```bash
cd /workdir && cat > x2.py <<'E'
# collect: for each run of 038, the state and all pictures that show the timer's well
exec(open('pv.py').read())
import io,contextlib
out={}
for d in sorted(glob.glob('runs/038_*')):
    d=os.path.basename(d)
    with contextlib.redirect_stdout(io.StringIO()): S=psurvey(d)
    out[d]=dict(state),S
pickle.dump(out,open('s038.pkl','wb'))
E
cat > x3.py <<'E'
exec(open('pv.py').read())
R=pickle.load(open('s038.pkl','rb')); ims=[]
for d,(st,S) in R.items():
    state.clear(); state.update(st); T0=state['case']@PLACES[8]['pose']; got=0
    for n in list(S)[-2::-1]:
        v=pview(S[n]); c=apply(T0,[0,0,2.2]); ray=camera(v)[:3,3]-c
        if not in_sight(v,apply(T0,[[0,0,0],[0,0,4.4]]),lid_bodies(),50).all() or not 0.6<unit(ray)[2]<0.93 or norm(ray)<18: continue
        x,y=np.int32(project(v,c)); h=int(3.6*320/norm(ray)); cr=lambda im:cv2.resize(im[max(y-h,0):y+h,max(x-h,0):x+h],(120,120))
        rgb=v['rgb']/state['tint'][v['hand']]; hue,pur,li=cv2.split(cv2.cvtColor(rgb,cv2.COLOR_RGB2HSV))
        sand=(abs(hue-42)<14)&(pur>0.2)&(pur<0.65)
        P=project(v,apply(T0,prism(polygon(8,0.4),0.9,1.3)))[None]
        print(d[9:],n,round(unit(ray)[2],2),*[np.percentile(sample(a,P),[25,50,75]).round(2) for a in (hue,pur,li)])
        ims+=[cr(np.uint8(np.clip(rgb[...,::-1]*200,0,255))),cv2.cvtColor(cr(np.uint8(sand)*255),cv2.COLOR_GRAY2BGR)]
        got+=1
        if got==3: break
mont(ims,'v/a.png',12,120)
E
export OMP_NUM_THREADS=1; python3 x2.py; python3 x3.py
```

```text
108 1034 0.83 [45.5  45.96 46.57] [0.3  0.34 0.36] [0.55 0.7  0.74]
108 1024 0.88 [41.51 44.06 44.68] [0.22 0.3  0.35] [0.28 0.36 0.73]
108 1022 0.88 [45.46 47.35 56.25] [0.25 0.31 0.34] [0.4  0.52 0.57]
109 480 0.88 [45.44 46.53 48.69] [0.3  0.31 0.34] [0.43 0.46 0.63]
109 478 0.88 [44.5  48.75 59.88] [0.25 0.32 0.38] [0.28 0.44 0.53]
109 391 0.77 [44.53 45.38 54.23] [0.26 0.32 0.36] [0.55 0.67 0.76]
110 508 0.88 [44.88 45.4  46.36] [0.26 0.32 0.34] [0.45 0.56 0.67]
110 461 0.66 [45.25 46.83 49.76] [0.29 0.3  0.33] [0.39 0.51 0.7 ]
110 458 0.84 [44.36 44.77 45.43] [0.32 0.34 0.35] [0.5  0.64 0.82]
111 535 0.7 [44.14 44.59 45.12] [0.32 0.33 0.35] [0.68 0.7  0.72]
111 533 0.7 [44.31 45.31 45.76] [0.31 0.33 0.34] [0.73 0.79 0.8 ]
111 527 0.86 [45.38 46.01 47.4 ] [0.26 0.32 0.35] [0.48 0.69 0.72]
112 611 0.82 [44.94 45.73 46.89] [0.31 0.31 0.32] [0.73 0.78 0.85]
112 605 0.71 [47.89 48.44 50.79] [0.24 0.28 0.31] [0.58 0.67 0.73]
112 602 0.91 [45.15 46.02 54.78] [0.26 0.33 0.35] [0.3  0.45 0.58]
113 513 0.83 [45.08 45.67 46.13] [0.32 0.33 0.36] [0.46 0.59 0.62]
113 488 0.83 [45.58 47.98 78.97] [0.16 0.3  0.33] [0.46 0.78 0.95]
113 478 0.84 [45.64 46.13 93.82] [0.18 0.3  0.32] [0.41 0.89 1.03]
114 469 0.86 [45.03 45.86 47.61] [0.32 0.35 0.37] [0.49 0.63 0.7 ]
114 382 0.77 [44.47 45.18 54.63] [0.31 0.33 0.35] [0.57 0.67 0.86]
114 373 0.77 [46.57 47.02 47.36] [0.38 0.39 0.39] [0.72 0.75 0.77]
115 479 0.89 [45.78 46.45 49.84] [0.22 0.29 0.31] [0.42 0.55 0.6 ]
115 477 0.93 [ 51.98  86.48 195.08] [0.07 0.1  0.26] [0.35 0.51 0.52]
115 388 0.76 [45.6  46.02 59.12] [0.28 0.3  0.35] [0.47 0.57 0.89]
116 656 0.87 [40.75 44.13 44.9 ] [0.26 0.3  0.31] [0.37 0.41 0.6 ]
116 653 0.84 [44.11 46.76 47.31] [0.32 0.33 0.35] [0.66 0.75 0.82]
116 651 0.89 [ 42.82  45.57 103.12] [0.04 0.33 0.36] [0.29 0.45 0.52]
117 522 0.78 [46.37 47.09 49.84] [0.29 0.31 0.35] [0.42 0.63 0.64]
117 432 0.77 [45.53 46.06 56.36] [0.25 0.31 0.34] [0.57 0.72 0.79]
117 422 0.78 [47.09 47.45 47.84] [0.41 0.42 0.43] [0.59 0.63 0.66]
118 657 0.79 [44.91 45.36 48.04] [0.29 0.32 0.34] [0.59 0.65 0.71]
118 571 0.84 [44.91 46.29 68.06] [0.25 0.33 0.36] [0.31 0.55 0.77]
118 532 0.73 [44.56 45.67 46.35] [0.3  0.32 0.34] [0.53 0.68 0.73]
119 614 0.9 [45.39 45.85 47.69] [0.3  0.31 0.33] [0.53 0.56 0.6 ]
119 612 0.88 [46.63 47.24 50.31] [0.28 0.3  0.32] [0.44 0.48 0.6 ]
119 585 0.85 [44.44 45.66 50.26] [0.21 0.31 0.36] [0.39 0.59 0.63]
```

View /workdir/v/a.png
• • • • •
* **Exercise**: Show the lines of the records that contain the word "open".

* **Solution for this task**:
exec(open('pv.py').read())
pickle.dump(out,open('s038.pkl','wb'))
exec(open('pv.py').read())
R=pickle.load(open('s038.pkl','rb')); ims=[]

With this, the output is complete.